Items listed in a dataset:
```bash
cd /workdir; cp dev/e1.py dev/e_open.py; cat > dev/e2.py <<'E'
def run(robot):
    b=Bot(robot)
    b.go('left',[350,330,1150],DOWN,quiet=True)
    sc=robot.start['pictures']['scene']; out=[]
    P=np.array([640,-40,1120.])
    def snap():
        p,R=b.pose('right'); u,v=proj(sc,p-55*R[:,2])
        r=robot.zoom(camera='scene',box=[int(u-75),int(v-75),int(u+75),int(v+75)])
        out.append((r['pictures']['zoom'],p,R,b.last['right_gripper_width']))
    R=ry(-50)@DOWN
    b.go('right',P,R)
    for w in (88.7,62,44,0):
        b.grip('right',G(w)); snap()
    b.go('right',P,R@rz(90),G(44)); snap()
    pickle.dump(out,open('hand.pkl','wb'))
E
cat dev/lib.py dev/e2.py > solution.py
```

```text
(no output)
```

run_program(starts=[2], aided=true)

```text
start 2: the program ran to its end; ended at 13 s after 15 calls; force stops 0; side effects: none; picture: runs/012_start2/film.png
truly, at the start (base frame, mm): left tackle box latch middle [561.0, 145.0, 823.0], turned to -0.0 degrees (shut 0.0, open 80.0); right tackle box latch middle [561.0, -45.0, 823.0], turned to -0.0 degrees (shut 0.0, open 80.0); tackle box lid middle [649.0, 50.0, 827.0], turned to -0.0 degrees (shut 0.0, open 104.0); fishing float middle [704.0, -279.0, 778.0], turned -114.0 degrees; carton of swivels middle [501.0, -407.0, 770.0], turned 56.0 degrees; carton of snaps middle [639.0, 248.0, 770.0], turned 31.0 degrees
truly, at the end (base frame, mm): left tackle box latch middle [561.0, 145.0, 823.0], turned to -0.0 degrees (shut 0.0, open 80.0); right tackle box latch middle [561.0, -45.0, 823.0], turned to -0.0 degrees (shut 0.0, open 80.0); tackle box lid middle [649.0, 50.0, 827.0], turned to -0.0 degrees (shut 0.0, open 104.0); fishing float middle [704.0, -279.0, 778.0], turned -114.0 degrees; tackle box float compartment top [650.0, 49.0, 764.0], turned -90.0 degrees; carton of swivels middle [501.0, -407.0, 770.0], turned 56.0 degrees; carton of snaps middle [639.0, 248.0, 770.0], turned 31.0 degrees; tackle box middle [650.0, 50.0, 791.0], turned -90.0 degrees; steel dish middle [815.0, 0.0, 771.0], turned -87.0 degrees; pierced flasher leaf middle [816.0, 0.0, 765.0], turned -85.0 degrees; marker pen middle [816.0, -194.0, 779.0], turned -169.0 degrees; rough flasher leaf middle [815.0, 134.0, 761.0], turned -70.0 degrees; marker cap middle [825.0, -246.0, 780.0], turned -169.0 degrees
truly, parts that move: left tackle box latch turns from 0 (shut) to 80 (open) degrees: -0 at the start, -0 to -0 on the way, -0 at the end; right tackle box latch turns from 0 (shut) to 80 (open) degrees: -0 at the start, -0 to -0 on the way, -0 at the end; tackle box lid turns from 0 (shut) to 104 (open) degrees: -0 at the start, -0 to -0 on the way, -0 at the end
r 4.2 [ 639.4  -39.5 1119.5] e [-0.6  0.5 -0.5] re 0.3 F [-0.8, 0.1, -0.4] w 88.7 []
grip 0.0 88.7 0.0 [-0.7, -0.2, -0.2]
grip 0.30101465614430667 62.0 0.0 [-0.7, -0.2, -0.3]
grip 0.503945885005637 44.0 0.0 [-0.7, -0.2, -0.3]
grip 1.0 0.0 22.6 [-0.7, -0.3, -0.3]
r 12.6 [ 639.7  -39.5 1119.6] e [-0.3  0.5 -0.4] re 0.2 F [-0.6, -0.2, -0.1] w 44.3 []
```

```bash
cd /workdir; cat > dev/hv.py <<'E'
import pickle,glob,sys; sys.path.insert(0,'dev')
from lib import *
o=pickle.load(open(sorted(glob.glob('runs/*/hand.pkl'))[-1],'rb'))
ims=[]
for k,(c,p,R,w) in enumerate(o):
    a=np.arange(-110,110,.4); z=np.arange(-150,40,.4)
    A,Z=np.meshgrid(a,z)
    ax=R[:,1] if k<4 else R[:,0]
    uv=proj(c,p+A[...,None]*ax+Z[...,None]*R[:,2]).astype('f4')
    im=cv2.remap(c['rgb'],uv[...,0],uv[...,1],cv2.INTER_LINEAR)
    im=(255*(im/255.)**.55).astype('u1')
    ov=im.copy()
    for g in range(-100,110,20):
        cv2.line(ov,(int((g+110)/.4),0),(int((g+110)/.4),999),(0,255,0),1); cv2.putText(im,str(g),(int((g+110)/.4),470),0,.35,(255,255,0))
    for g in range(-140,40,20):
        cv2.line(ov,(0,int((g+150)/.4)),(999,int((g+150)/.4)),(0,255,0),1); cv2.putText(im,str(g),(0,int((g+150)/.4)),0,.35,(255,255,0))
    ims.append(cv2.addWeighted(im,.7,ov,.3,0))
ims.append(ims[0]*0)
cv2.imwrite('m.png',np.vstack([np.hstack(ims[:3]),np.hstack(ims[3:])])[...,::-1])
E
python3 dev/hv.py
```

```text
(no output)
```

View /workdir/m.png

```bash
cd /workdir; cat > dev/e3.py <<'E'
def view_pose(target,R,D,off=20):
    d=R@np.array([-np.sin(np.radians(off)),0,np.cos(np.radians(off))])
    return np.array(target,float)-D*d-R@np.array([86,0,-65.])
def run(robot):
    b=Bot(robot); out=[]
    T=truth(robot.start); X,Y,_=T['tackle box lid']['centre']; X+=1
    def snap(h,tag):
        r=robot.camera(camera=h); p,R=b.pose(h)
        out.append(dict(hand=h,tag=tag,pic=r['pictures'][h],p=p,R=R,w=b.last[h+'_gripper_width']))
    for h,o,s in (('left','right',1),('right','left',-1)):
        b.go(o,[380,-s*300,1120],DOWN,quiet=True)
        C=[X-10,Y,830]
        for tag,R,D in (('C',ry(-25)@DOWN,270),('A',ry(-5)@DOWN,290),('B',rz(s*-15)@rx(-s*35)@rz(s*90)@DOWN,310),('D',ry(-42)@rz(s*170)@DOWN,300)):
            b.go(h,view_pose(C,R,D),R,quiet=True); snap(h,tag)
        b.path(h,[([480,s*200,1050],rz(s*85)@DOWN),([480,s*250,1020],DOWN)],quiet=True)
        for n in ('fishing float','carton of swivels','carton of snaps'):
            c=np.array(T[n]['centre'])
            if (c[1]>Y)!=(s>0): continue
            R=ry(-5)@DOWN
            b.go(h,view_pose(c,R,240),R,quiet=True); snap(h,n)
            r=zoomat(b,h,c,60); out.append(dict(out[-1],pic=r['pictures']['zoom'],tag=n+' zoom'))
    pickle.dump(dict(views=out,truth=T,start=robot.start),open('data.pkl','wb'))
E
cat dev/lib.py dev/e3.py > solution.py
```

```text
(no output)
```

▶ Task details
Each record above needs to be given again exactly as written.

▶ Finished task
```bash
cd /workdir; cp dev/e1.py dev/e_open.py; cat > dev/e2.py <<'E'
def run(robot):
    b=Bot(robot)
    b.go('left',[350,330,1150],DOWN,quiet=True)
    sc=robot.start['pictures']['scene']; out=[]
    P=np.array([640,-40,1120.])
    def snap():
        p,R=b.pose('right'); u,v=proj(sc,p-55*R[:,2])
        r=robot.zoom(camera='scene',box=[int(u-75),int(v-75),int(u+75),int(v+75)])
        out.append((r['pictures']['zoom'],p,R,b.last['right_gripper_width']))
    R=ry(-50)@DOWN
    b.go('right',P,R)
    for w in (88.7,62,44,0):
        b.grip('right',G(w)); snap()
    b.go('right',P,R@rz(90),G(44)); snap()
    pickle.dump(out,open('hand.pkl','wb'))
E
cat dev/lib.py dev/e2.py > solution.py
```

```text
(no output)
```

run_program(starts=[2], aided=true)

```text
start 2: the program ran to its end; ended at 13 s after 15 calls; force stops 0; side effects: none; picture: runs/012_start2/film.png
truly, at the start (base frame, mm): left tackle box latch middle [561.0, 145.0, 823.0], turned to -0.0 degrees (shut 0.0, open 80.0); right tackle box latch middle [561.0, -45.0, 823.0], turned to -0.0 degrees (shut 0.0, open 80.0); tackle box lid middle [649.0, 50.0, 827.0], turned to -0.0 degrees (shut 0.0, open 104.0); fishing float middle [704.0, -279.0, 778.0], turned -114.0 degrees; carton of swivels middle [501.0, -407.0, 770.0], turned 56.0 degrees; carton of snaps middle [639.0, 248.0, 770.0], turned 31.0 degrees
truly, at the end (base frame, mm): left tackle box latch middle [561.0, 145.0, 823.0], turned to -0.0 degrees (shut 0.0, open 80.0); right tackle box latch middle [561.0, -45.0, 823.0], turned to -0.0 degrees (shut 0.0, open 80.0); tackle box lid middle [649.0, 50.0, 827.0], turned to -0.0 degrees (shut 0.0, open 104.0); fishing float middle [704.0, -279.0, 778.0], turned -114.0 degrees; tackle box float compartment top [650.0, 49.0, 764.0], turned -90.0 degrees; carton of swivels middle [501.0, -407.0, 770.0], turned 56.0 degrees; carton of snaps middle [639.0, 248.0, 770.0], turned 31.0 degrees; tackle box middle [650.0, 50.0, 791.0], turned -90.0 degrees; steel dish middle [815.0, 0.0, 771.0], turned -87.0 degrees; pierced flasher leaf middle [816.0, 0.0, 765.0], turned -85.0 degrees; marker pen middle [816.0, -194.0, 779.0], turned -169.0 degrees; rough flasher leaf middle [815.0, 134.0, 761.0], turned -70.0 degrees; marker cap middle [825.0, -246.0, 780.0], turned -169.0 degrees
truly, parts that move: left tackle box latch turns from 0 (shut) to 80 (open) degrees: -0 at the start, -0 to -0 on the way, -0 at the end; right tackle box latch turns from 0 (shut) to 80 (open) degrees: -0 at the start, -0 to -0 on the way, -0 at the end; tackle box lid turns from 0 (shut) to 104 (open) degrees: -0 at the start, -0 to -0 on the way, -0 at the end
r 4.2 [ 639.4  -39.5 1119.5] e [-0.6  0.5 -0.5] re 0.3 F [-0.8, 0.1, -0.4] w 88.7 []
grip 0.0 88.7 0.0 [-0.7, -0.2, -0.2]
grip 0.30101465614430667 62.0 0.0 [-0.7, -0.2, -0.3]
grip 0.503945885005637 44.0 0.0 [-0.7, -0.2, -0.3]
grip 1.0 0.0 22.6 [-0.7, -0.3, -0.3]
r 12.6 [ 639.7  -39.5 1119.6] e [-0.3  0.5 -0.4] re 0.2 F [-0.6, -0.2, -0.1] w 44.3 []
```

```bash
cd /workdir; cat > dev/hv.py <<'E'
import pickle,glob,sys; sys.path.insert(0,'dev')
from lib import *
o=pickle.load(open(sorted(glob.glob('runs/*/hand.pkl'))[-1],'rb'))
ims=[]
for k,(c,p,R,w) in enumerate(o):
    a=np.arange(-110,110,.4); z=np.arange(-150,40,.4)
    A,Z=np.meshgrid(a,z)
    ax=R[:,1] if k<4 else R[:,0]
    uv=proj(c,p+A[...,None]*ax+Z[...,None]*R[:,2]).astype('f4')
    im=cv2.remap(c['rgb'],uv[...,0],uv[...,1],cv2.INTER_LINEAR)
    im=(255*(im/255.)**.55).astype('u1')
    ov=im.copy()
    for g in range(-100,110,20):
        cv2.line(ov,(int((g+110)/.4),0),(int((g+110)/.4),999),(0,255,0),1); cv2.putText(im,str(g),(int((g+110)/.4),470),0,.35,(255,255,0))
    for g in range(-140,40,20):
        cv2.line(ov,(0,int((g+150)/.4)),(999,int((g+150)/.4)),(0,255,0),1); cv2.putText(im,str(g),(0,int((g+150)/.4)),0,.35,(255,255,0))
    ims.append(cv2.addWeighted(im,.7,ov,.3,0))
ims.append(ims[0]*0)
cv2.imwrite('m.png',np.vstack([np.hstack(ims[:3]),np.hstack(ims[3:])])[...,::-1])
E
python3 dev/hv.py
```

```text
(no output)
```

View /workdir/m.png

```bash
cd /workdir; cat > dev/e3.py <<'E'
def view_pose(target,R,D,off=20):
    d=R@np.array([-np.sin(np.radians(off)),0,np.cos(np.radians(off))])
    return np.array(target,float)-D*d-R@np.array([86,0,-65.])
def run(robot):
    b=Bot(robot); out=[]
    T=truth(robot.start); X,Y,_=T['tackle box lid']['centre']; X+=1
    def snap(h,tag):
        r=robot.camera(camera=h); p,R=b.pose(h)
        out.append(dict(hand=h,tag=tag,pic=r['pictures'][h],p=p,R=R,w=b.last[h+'_gripper_width']))
    for h,o,s in (('left','right',1),('right','left',-1)):
        b.go(o,[380,-s*300,1120],DOWN,quiet=True)
        C=[X-10,Y,830]
        for tag,R,D in (('C',ry(-25)@DOWN,270),('A',ry(-5)@DOWN,290),('B',rz(s*-15)@rx(-s*35)@rz(s*90)@DOWN,310),('D',ry(-42)@rz(s*170)@DOWN,300)):
            b.go(h,view_pose(C,R,D),R,quiet=True); snap(h,tag)
        b.path(h,[([480,s*200,1050],rz(s*85)@DOWN),([480,s*250,1020],DOWN)],quiet=True)
        for n in ('fishing float','carton of swivels','carton of snaps'):
            c=np.array(T[n]['centre'])
            if (c[1]>Y)!=(s>0): continue
            R=ry(-5)@DOWN
            b.go(h,view_pose(c,R,240),R,quiet=True); snap(h,n)
            r=zoomat(b,h,c,60); out.append(dict(out[-1],pic=r['pictures']['zoom'],tag=n+' zoom'))
    pickle.dump(dict(views=out,truth=T,start=robot.start),open('data.pkl','wb'))
E
cat dev/lib.py dev/e3.py > solution.py
```

```text
(no output)
```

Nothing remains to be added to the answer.